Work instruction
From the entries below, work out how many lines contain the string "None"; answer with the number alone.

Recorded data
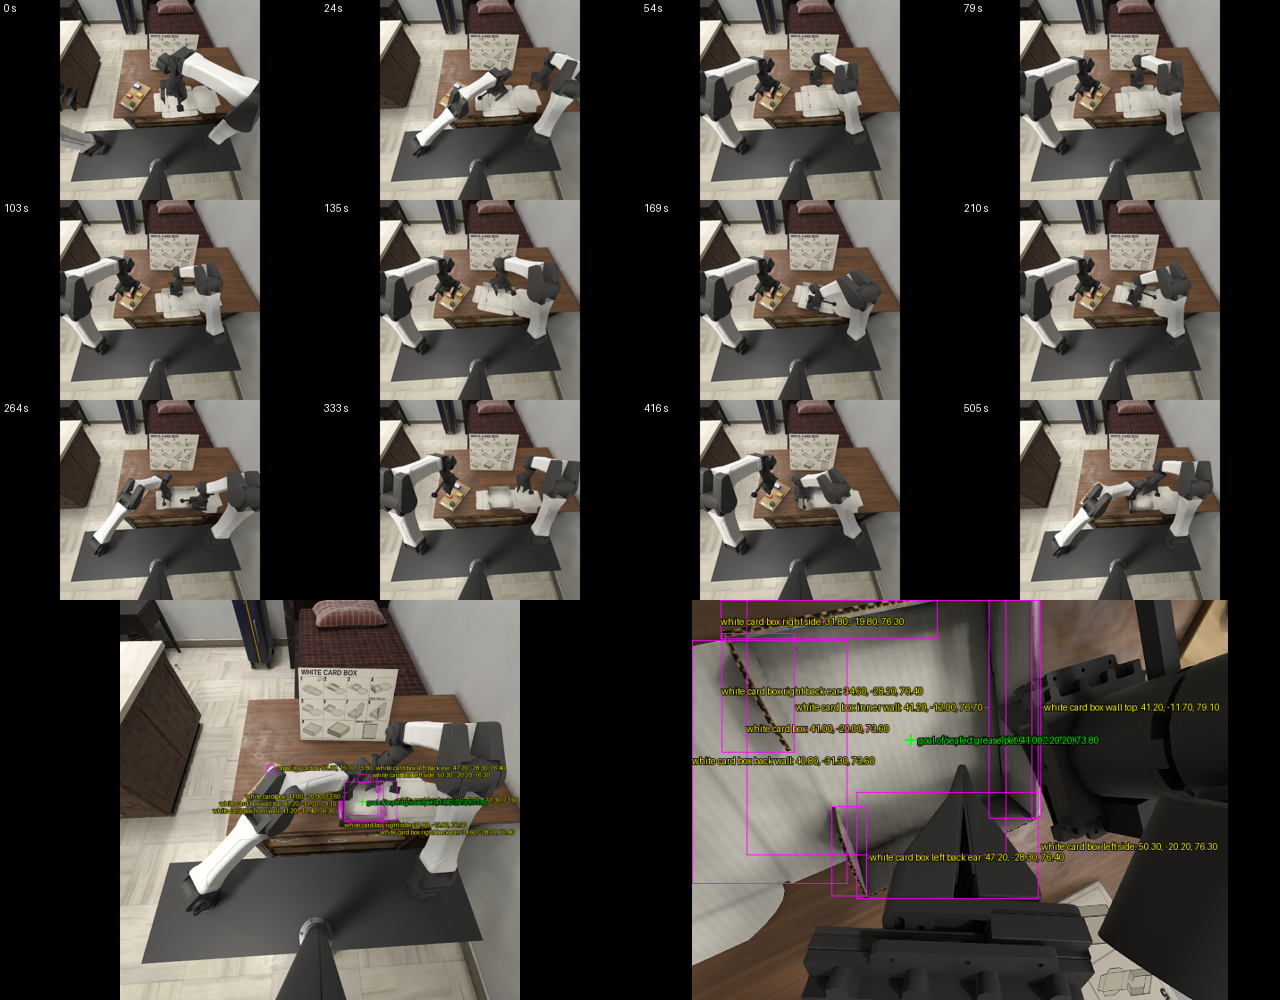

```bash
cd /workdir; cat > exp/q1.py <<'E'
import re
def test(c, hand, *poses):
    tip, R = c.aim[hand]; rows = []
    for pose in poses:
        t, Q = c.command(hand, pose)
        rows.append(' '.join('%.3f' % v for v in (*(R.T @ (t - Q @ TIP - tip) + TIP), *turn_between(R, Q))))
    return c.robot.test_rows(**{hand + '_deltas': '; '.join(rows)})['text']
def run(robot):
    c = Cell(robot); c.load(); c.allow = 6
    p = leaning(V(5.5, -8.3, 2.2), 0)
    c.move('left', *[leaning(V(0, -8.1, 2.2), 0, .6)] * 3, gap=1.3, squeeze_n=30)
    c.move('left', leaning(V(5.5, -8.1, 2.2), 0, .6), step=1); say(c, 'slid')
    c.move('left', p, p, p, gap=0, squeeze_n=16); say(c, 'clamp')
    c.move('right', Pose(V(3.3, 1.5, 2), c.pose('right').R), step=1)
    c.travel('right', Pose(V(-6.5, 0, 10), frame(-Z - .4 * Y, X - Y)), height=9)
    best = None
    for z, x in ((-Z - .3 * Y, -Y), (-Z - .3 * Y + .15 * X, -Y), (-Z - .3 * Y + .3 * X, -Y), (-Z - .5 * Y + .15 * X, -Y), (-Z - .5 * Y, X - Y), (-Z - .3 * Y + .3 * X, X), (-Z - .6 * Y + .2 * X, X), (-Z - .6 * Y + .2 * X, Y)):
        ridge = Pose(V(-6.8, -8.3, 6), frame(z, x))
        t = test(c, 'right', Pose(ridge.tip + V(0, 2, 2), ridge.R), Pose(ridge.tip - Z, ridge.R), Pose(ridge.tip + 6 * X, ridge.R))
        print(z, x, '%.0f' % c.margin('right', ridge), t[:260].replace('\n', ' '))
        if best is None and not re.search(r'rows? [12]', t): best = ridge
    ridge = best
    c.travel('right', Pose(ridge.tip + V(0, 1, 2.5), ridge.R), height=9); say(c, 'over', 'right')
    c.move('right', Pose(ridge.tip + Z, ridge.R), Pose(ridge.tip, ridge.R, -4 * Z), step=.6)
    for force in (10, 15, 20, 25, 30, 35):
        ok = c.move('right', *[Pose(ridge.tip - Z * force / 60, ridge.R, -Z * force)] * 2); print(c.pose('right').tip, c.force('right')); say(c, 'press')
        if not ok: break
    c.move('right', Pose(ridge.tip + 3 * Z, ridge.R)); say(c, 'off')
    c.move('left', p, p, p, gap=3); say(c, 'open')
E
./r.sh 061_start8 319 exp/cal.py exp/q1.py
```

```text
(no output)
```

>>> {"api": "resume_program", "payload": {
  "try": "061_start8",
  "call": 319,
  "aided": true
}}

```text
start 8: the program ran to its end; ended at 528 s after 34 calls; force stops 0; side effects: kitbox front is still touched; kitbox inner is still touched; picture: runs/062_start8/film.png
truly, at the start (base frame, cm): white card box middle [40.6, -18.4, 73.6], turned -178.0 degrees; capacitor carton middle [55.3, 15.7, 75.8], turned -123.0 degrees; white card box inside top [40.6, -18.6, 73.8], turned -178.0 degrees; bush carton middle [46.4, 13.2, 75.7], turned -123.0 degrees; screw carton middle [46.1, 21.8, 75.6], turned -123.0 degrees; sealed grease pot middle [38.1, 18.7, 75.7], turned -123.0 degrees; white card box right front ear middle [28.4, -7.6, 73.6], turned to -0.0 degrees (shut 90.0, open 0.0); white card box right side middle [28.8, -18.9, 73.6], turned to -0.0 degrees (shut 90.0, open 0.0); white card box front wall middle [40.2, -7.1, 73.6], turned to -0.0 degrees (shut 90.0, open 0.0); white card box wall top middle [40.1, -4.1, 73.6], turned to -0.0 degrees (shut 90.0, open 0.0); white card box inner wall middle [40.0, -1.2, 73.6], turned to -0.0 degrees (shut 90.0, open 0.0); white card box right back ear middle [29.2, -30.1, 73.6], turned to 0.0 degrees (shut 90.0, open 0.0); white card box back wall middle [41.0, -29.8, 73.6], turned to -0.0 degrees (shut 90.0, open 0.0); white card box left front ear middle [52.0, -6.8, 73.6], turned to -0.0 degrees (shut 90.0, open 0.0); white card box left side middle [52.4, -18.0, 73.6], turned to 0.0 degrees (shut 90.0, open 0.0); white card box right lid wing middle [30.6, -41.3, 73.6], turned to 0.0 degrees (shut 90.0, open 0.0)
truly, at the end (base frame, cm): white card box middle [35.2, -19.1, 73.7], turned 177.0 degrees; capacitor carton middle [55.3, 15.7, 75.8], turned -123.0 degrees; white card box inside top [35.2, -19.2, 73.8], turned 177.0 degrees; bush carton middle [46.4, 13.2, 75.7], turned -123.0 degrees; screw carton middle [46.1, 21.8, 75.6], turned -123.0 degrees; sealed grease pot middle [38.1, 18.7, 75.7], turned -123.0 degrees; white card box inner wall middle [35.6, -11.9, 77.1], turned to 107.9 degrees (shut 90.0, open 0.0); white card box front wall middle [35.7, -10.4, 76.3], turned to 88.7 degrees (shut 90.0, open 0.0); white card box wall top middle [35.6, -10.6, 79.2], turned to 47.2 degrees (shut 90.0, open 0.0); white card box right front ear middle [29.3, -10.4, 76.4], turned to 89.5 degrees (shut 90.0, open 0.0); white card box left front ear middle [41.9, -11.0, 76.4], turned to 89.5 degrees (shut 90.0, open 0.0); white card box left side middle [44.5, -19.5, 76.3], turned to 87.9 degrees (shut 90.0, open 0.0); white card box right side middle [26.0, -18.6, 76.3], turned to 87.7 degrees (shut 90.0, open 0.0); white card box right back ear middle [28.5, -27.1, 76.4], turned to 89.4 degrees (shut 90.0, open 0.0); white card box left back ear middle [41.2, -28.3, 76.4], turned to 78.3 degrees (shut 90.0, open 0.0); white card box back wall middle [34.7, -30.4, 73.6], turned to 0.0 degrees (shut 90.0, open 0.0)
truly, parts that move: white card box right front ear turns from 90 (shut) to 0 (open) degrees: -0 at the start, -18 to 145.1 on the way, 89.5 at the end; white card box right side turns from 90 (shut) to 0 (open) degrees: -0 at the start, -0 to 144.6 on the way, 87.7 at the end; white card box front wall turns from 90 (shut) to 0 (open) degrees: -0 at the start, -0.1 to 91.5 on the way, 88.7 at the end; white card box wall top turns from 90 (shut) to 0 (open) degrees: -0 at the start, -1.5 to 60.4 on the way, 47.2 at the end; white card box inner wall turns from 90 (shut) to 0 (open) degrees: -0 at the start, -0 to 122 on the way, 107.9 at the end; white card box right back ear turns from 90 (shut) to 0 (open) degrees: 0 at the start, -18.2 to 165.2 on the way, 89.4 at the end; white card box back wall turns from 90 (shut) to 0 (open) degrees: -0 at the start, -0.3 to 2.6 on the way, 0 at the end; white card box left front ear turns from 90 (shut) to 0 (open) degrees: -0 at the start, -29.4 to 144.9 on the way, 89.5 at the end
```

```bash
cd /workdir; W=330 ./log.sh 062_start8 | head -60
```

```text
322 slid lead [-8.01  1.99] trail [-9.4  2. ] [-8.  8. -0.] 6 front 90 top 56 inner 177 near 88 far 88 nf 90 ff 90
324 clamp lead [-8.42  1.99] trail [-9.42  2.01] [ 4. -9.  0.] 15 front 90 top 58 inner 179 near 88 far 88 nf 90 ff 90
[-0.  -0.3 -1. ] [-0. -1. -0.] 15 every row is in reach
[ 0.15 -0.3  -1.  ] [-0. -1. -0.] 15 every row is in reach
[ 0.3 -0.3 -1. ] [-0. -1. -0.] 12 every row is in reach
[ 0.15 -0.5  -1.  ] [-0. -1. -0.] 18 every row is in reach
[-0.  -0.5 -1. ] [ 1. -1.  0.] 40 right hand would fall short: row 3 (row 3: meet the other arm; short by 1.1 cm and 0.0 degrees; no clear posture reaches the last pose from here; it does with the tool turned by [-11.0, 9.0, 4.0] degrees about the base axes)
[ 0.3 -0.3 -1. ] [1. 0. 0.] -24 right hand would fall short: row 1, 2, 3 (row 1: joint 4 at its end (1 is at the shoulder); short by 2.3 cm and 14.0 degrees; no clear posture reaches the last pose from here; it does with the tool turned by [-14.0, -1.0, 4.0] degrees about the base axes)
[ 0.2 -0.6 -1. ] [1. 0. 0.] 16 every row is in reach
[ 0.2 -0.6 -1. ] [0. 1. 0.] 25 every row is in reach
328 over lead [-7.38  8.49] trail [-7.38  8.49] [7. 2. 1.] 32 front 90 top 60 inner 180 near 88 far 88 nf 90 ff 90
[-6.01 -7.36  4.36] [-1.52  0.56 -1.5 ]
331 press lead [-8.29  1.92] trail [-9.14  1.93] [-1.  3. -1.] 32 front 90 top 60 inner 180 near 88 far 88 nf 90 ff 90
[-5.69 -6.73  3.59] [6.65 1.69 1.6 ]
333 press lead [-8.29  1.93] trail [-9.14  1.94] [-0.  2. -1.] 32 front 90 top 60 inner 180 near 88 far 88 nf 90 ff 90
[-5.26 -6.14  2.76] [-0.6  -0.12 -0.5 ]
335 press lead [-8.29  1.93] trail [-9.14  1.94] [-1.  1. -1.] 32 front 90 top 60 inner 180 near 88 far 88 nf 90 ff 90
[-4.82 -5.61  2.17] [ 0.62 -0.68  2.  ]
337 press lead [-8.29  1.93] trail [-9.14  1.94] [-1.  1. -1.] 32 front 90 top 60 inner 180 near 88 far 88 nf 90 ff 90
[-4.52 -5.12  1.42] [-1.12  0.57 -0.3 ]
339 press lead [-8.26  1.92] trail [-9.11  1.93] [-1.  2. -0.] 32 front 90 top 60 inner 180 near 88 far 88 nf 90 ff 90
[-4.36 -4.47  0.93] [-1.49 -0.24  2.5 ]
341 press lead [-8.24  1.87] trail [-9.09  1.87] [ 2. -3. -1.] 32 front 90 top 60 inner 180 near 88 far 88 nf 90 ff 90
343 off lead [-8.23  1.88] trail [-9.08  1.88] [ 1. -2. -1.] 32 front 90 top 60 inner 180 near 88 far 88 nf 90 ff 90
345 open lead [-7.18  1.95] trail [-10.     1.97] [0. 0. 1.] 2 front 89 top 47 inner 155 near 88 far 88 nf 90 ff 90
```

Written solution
2